De tijden veranderen niet, ze zijn er nog altijd. Ook in Chili. Ze staan op de voorste rij bij de studentenbetogingen tegen het vernieuwde hoger onderwijssysteem. Slechts 10% van de Chilenen – de rijke Chilenen – zullen zich een hogere studie kunnen veroorloven. Maar ook het basisonderwijs is niet zo toegankelijk. Het publieke onderwijs is van bedenkelijke kwaliteit, en als je een goede opleiding wil voor je kinderen, dan moet je betalen en hoe beter de school hoe duurder natuurlijk. Is dat niet de situatie die ik in Afrika gezien had? Gelukkig kunnen de verontwaardigden hun stem laten horen en samen met de communisten tegen de schenen sjotten.

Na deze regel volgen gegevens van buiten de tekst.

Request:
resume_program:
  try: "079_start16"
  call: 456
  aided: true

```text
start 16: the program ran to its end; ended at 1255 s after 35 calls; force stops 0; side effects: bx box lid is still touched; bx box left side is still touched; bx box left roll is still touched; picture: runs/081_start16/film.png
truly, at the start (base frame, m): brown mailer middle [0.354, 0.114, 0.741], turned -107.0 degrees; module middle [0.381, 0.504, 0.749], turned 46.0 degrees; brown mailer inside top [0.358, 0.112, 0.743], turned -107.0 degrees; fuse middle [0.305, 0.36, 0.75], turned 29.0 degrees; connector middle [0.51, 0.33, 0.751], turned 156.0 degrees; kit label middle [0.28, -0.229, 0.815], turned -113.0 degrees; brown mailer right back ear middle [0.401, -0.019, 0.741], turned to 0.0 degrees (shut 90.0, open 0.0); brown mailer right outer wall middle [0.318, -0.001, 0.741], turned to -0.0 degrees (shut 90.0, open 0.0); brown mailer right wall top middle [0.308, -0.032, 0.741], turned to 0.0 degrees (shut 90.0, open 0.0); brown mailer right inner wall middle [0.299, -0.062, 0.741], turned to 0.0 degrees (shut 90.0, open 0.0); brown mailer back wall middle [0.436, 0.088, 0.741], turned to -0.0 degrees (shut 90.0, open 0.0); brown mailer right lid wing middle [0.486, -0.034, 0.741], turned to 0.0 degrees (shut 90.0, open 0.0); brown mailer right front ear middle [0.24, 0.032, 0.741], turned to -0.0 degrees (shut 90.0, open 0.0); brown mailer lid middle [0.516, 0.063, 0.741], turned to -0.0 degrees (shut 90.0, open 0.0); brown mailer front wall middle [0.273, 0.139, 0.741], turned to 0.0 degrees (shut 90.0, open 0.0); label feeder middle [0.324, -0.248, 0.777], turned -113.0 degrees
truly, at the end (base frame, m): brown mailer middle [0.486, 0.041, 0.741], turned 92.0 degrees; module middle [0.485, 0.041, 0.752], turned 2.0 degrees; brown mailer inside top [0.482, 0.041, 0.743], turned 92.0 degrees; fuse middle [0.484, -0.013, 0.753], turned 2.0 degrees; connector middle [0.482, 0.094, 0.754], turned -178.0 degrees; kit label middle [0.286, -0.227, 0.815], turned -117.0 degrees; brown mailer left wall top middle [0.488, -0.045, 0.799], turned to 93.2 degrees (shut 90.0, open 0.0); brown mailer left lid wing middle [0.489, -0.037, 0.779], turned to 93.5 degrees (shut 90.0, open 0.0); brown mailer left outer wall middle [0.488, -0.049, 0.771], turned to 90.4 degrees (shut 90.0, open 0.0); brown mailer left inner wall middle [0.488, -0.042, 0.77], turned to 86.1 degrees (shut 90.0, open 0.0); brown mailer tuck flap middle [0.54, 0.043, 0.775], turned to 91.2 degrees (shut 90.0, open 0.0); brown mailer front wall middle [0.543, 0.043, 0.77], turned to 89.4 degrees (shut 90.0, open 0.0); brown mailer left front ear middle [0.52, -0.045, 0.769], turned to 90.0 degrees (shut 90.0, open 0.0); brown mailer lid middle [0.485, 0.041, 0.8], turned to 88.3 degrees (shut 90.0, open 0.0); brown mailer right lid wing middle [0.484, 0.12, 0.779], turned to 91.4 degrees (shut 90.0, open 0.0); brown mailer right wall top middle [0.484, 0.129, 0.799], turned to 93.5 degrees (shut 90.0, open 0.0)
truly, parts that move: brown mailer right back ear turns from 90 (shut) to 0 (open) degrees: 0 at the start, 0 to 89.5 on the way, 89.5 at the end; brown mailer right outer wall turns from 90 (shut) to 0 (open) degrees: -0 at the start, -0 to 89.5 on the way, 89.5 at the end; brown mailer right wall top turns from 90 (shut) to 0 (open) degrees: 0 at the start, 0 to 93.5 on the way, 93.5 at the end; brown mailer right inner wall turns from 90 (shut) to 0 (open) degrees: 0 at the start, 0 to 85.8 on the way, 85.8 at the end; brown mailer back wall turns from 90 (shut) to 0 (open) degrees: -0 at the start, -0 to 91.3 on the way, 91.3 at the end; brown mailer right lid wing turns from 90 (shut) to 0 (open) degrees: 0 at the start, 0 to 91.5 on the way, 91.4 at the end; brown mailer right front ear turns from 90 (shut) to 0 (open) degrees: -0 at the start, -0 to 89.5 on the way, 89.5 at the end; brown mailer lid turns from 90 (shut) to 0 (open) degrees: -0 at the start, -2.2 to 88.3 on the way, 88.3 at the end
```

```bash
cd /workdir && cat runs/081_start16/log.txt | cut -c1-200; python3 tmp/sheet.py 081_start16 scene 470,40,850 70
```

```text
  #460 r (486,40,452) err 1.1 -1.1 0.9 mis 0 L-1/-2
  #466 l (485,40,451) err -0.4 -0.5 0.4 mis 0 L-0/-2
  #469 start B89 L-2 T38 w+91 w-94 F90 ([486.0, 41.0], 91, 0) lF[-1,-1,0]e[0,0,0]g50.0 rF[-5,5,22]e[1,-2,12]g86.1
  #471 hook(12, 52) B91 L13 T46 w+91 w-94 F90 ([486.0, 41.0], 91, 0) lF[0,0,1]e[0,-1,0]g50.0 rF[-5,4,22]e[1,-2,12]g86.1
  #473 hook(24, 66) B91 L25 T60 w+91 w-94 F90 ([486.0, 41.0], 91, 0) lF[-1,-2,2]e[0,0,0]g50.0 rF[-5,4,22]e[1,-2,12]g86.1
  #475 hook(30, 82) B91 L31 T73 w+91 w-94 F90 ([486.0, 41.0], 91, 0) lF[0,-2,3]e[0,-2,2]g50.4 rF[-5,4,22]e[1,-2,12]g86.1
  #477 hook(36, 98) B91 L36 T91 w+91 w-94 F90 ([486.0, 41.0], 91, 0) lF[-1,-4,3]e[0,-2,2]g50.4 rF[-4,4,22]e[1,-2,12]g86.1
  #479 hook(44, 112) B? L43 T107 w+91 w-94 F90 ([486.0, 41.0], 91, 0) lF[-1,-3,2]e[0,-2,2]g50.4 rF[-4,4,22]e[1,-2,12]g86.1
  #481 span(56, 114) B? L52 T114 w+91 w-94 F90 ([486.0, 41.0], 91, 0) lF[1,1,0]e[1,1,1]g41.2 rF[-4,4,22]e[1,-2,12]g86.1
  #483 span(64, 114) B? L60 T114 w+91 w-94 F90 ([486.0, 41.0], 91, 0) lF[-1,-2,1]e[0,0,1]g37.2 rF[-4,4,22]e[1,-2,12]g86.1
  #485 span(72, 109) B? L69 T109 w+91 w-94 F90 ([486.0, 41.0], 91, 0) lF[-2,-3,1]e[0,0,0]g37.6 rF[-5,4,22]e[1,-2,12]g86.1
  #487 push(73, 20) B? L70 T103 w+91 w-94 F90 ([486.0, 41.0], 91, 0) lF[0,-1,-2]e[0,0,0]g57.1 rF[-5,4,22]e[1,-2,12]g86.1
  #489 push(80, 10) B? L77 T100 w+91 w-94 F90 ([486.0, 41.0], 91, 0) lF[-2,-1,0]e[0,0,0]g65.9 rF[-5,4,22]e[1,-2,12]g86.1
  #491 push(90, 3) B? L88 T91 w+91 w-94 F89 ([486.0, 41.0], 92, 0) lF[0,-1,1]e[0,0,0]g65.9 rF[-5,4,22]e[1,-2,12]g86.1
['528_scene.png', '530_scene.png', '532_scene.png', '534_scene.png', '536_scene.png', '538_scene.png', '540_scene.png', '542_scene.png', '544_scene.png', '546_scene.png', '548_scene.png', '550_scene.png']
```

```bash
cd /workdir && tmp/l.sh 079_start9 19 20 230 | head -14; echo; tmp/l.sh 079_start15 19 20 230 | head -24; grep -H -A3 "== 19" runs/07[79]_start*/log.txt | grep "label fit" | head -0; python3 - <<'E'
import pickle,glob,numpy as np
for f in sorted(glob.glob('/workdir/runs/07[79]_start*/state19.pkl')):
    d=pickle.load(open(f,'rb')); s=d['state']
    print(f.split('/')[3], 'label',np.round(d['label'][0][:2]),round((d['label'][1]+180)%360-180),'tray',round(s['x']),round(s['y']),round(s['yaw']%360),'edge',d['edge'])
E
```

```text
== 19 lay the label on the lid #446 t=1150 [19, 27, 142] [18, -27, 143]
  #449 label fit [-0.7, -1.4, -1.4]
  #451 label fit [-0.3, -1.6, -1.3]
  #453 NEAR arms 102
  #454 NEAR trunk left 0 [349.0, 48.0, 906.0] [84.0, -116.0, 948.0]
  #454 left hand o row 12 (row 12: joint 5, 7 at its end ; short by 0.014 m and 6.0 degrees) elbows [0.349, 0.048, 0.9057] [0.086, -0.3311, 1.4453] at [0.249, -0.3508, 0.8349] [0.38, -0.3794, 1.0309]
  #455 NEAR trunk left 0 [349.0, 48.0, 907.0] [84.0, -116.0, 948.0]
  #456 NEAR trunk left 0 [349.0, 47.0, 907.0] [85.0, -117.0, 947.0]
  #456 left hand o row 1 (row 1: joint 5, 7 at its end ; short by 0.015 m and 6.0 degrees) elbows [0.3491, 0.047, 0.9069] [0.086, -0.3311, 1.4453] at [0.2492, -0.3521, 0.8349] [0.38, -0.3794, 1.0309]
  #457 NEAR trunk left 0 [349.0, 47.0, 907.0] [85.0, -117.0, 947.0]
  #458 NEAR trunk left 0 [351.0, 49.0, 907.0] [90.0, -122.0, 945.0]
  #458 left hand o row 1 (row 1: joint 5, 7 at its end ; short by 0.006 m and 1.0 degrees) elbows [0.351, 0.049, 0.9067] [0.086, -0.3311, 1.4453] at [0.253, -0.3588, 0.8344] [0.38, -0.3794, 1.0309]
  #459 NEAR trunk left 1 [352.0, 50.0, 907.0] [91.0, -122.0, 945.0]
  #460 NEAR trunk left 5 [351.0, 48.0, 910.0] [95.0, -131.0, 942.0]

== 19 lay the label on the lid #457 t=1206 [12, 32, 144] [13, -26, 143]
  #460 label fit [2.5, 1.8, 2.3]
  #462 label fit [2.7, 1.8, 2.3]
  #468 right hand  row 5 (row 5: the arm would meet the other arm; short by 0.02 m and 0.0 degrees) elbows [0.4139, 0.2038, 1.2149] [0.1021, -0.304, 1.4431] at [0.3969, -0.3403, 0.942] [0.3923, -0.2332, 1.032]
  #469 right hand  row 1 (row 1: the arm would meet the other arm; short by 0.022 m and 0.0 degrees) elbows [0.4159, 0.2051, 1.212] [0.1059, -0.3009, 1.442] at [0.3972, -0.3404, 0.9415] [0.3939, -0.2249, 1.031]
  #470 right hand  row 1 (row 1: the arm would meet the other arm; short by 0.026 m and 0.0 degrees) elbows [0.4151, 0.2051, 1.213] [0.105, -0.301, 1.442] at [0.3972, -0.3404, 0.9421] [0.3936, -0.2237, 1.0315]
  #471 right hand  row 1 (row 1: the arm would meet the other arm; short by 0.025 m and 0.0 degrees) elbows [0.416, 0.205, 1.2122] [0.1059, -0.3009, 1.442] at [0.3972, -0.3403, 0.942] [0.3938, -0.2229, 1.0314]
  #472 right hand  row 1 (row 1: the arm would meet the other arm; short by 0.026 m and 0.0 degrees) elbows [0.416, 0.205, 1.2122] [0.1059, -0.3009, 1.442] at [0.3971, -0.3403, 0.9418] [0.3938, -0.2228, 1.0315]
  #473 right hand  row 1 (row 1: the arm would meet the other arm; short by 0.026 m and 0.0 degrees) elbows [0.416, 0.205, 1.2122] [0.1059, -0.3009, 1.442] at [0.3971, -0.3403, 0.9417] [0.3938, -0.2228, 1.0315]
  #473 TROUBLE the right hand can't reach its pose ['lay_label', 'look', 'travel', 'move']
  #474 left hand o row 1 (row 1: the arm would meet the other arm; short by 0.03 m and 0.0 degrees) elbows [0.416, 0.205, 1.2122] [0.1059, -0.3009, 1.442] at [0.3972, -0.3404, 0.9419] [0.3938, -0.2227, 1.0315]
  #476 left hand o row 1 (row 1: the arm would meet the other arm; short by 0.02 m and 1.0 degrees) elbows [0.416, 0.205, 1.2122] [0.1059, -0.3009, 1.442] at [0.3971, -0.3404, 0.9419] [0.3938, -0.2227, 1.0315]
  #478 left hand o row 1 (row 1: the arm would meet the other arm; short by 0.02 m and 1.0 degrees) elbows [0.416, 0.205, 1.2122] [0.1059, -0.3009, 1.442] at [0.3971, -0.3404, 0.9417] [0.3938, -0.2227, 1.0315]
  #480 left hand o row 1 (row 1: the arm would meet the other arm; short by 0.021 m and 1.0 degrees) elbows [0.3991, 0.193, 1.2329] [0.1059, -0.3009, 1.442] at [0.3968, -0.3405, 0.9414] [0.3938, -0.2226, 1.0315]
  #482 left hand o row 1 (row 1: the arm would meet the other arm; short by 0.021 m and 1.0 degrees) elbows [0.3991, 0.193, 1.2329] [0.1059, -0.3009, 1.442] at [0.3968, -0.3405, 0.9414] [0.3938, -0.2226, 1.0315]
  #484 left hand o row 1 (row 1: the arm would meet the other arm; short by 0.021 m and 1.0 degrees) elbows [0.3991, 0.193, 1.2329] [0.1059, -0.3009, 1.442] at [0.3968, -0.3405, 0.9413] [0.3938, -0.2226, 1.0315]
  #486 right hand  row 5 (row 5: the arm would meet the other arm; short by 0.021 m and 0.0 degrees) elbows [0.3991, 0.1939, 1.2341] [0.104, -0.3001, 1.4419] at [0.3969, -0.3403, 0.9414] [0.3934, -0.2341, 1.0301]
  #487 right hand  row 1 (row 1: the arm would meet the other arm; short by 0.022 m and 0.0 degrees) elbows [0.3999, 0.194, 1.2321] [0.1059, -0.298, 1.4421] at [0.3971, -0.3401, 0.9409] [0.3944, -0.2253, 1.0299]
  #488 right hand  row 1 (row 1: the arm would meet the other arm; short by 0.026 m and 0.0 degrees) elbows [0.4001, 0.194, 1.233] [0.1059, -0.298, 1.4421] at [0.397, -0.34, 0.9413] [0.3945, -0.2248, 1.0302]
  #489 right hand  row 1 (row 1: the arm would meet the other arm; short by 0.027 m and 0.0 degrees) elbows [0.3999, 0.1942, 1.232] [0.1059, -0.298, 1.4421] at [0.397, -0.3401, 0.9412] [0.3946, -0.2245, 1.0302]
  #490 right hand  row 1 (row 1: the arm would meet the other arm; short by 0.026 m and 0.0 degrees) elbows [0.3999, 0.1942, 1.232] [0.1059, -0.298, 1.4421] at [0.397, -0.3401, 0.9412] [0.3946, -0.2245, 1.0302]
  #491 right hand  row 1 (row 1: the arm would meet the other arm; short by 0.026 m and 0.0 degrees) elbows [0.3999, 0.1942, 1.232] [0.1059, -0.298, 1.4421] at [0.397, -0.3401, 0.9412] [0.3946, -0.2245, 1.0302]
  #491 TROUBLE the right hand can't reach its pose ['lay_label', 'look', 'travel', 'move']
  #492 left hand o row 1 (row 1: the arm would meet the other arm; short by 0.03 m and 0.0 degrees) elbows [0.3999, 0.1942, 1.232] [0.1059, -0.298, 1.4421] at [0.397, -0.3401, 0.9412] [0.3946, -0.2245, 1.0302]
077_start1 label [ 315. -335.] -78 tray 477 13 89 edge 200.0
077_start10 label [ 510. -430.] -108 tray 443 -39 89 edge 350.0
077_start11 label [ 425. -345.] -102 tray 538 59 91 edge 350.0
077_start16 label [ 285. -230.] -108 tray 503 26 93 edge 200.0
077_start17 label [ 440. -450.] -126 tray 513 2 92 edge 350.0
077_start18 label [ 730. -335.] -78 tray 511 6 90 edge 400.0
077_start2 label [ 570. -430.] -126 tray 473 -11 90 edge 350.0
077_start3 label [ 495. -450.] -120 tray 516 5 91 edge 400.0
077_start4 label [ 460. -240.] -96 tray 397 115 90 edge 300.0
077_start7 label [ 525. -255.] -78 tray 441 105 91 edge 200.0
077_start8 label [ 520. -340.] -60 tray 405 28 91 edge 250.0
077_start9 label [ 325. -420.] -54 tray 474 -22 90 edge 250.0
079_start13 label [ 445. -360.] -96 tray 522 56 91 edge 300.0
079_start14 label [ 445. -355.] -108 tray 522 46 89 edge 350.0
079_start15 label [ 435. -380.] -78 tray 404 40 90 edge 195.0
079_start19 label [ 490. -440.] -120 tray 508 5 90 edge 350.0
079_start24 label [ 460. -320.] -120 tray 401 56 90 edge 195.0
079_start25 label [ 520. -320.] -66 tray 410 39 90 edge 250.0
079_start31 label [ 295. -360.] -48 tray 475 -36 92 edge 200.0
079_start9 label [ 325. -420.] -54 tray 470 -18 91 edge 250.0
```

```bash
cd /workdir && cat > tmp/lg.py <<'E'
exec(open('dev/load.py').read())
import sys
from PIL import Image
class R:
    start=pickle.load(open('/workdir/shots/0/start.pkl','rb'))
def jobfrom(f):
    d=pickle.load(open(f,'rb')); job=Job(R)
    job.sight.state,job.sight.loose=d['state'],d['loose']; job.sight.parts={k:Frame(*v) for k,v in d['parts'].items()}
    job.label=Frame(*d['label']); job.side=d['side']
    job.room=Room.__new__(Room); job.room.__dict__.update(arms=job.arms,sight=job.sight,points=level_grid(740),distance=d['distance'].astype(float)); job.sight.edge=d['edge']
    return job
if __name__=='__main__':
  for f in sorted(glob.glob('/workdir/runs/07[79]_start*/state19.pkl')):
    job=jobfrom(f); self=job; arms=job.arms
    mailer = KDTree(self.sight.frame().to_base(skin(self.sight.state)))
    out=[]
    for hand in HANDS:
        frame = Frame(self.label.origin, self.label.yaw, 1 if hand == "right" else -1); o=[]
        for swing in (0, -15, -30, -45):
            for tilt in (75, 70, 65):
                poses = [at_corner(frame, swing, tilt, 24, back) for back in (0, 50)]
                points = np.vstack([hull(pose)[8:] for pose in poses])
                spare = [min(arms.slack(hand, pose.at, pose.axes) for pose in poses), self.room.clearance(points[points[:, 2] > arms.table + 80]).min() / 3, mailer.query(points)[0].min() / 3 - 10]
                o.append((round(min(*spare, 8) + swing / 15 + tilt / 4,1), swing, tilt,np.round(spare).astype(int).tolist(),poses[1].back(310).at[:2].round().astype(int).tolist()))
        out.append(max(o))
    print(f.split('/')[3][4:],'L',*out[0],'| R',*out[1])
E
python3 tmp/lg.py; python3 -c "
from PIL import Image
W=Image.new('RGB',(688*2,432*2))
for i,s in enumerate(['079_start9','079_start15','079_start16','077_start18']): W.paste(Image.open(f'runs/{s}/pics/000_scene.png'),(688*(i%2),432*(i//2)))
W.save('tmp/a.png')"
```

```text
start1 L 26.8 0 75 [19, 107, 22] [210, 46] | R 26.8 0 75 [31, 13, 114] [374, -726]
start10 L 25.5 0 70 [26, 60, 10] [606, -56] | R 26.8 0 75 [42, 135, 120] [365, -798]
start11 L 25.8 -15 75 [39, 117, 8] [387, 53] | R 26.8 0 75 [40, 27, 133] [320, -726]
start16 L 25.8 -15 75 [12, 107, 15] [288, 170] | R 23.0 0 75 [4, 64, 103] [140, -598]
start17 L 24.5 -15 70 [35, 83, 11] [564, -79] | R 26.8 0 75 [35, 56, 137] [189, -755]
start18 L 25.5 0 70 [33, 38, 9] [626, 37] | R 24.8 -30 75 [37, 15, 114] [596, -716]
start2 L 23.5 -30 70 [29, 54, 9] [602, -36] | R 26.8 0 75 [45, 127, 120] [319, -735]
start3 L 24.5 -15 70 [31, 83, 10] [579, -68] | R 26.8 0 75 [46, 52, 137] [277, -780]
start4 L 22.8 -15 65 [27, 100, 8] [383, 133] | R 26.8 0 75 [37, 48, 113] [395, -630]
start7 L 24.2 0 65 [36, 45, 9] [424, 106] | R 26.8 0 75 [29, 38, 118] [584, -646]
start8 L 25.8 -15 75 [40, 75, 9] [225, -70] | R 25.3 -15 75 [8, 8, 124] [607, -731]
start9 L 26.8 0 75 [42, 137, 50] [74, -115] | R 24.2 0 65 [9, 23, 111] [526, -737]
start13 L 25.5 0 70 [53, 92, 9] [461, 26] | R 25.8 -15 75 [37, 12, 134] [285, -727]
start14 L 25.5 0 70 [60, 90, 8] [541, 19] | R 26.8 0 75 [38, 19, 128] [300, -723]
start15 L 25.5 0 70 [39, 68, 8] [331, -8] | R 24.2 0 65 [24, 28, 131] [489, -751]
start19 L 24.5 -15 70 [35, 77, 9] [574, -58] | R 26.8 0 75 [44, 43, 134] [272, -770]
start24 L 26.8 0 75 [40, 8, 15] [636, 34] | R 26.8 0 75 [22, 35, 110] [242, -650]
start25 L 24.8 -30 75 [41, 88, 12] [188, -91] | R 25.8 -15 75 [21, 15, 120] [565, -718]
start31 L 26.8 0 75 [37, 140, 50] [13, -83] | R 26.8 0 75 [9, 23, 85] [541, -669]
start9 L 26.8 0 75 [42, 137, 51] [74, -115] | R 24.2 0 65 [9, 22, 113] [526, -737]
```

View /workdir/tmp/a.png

Ze smeden meestal snode plannen

En ook elders in Chili laten ze hun stem horen. In Aysen, een geïsoleerde regio in Zuid-Chili dat enkel via boot kan bereikt worden, vroegen de manifestanten een verhoogde levensstandaard. Na lange weken van protest hebben ze eindelijk met de regering enkele akkoorden kunnen sluiten. Zo zal er onderhandeld worden over het invoeren van een taxvrije zone, opdat ze goedkoper producten kunnen importeren en niet benadeeld worden door hun geïsoleerde ligging. Hopelijk blijft het niet bij die beloften.

De Chilenen kunnen een zekere levensstandaard aanhouden, zo wordt me verteld, omdat ze alles op afbetaling kunnen kopen. De financiële problemen worden zo op de lange baan geschoven, een failliet blijft echter niet uit.

Fascisten aller landen

“… het wordt tijd dat g’u vereend. Toon meteen uw valse tanden…” zingt Jan De Wilde nog in datzelfde lied. En ook daar kan Chili over meespreken. Ik zit in het ‘museo de la memoria’ over het einde van die communist Allende en de staatsgreep van Generaal Pinochet ken de daaropvolgende 20 jaren van dictatuur en vooral onderdrukking. Dat is ondertussen verleden tijd, denk ik.

Een studente sociaal werk spreekt me aan terwijl ik op een bankje naar een pakkende getuigenis kijk. Ze heeft geen goed woord over voor de huidige president. Ze vertelt me dat ze een roeping heeft: andere mensen helpen. Na de aardbeving van februari 2010 werkte zij als vrijwiligster bij de wederopbouw, maar … “De president heeft de buitenlandse hulp van toen in eigen zak gestoken. Het is nooit toegekomen bij de getroffen gemeenschappen, het is verdwenen…” Op TV had ik inderdaad gezien dat nog vele mensen in kampen wonen, wachtend op de beloofde heropbouw van hun nieuwe huizen. Maar ik dacht dat het tijd nodig had…

Deze jonge studente toont me in woorden een Chili waarvan ik niet wist dat het bestond, één van armoede. “Chili, dat is toch een land waar het goed gaat?” vraag ik haar verbaasd. “Dat is wat de president aan de buitenwereld wijsmaakt. Ga maar eens naar de buitenwijken van Santiago of naar het platteland. Je zal er veel armoede zien en kinderen tegenkomen die niet eens hun eigen naam kunnen schrijven!”